Red Light, which I have only visited once, was named after the first traffic light to be installed in Monrovia, way before the civil wars. Now, it’s just a swirling chaos of cars and trucks – no traffic light to be found, weaving in and out of makeshift booths selling regular market goods, innumerable motorbikes and people. Red Light is where to go to catch a car going out of town, or be dropped off on the way in. On our way through, we saw a man getting a tattoo next to his motorbike in the middle of all the people, dirt, and grease. Since I am now almost halfway through my service, I can’t see myself needing to come back to Monrovia anytime soon, especially since next time I probably won’t be so lucky as to have Peace Corps driving me. I will, however, miss the chicken shawarma and sushi dinners I've had these two nights here.

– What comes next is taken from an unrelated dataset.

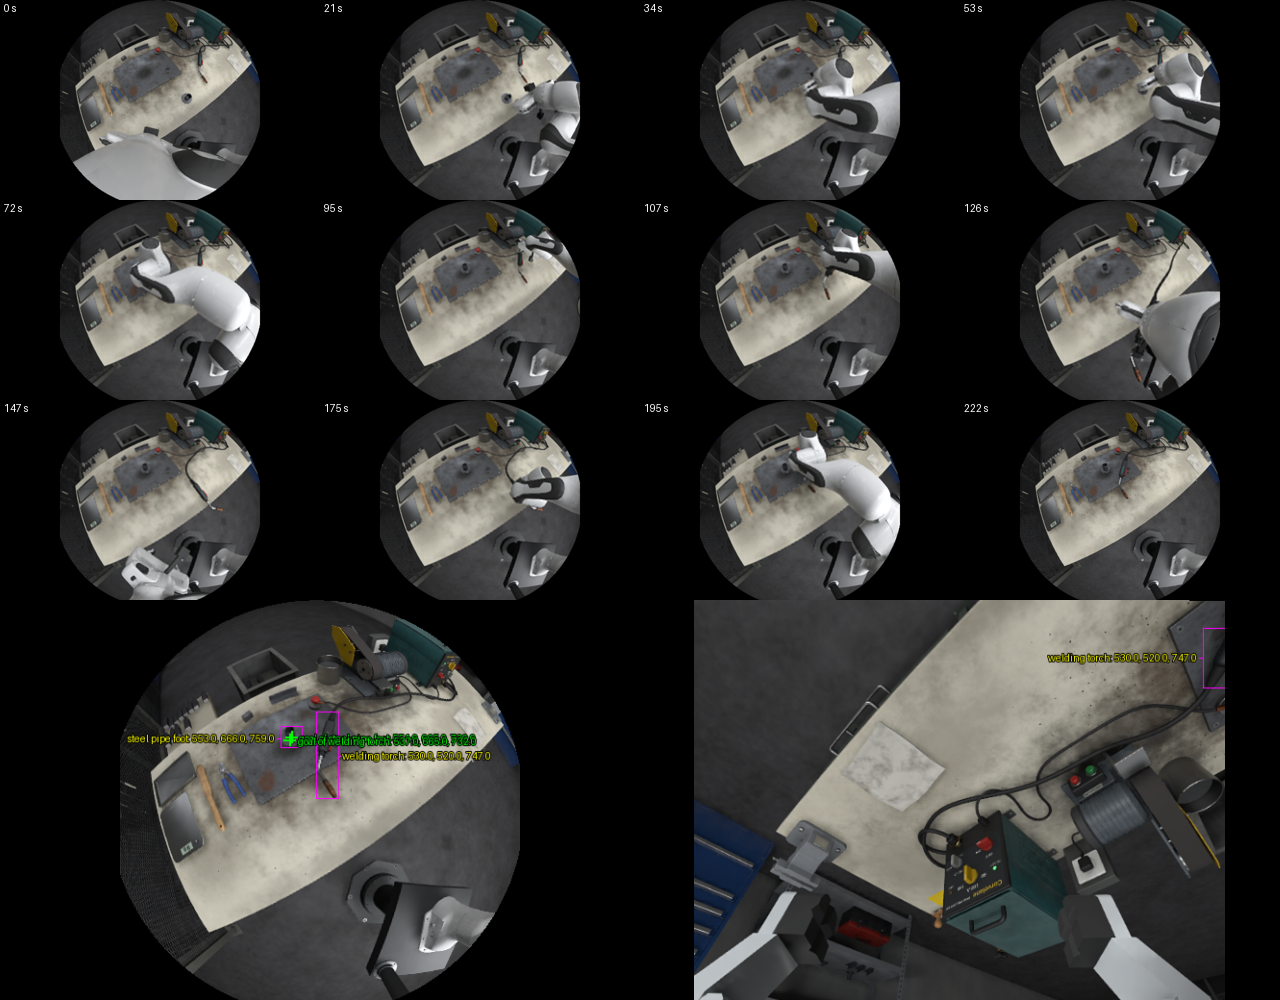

I am not a fan of driving – I prefer to ride my bike or take the bus and totally leave the driving to someone else, unless it’s a long road trip and the control-freak button in my brain has been activated. But occasionally I can appreciate a nice drive through town, or a longer trip out on the open road, with the windows down and the radio cranked up; regardless if I have to drive, I will, and I usually do a pretty good job of it. But I could never drive in Monrovia. Most drivers here are stupid, for lack of a better word. Stopping dead in the middle of the road without checking the rearview, driving in the middle even when there are actually four lanes for traffic, pulling out in front of other cars – you name it. The lack of available roads makes it twice as bad, because all of the cars are forced to take the same route. As I told Craig, if I had unlimited access to cash, roads would be my first investment for Liberia. There should have been a way to bypass the stadium on a busy night – just as I would avoid Grand and Oak streets on Sprint Center event nights. There are just too many cars and no way for them all to get where they want to go. Craig himself suggested adding police to direct traffic. Probably both are needed to turn Monrovia into a city that flows.